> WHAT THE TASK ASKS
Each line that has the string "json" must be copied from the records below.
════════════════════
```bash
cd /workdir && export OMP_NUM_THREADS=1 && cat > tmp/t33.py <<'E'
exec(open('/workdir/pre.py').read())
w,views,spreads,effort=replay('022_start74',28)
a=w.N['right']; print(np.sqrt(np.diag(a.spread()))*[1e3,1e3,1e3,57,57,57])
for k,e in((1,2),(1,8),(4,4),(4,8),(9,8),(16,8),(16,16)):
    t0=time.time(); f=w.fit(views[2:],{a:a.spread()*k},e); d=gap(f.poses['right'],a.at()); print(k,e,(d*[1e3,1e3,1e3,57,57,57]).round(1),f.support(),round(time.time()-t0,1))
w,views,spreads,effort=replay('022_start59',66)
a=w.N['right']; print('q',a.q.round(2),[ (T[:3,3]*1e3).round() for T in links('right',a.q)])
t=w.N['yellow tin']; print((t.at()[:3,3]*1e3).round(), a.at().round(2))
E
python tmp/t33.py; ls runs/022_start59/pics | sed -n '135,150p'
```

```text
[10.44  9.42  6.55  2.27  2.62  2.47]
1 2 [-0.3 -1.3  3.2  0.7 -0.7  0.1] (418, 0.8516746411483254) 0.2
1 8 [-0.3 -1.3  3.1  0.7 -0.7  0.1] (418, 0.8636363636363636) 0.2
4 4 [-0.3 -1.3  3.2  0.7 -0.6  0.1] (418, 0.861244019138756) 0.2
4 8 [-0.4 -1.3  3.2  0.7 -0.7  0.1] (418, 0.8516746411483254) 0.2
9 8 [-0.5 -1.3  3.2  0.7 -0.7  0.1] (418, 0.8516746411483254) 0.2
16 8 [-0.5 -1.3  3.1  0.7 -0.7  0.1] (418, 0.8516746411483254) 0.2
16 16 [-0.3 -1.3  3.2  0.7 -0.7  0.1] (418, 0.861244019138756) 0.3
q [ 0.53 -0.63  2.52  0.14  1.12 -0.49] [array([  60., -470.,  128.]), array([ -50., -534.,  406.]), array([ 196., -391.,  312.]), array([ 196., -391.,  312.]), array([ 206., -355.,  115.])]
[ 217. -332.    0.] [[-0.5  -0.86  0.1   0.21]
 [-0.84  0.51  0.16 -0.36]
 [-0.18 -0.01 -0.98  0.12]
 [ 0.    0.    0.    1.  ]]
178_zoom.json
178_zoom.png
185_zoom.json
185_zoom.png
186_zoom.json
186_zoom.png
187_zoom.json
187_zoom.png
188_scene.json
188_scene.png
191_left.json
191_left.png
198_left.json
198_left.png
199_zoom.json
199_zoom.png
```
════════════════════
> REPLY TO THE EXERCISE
178_zoom.json
185_zoom.json
186_zoom.json
187_zoom.json
188_scene.json
191_left.json
198_left.json
199_zoom.json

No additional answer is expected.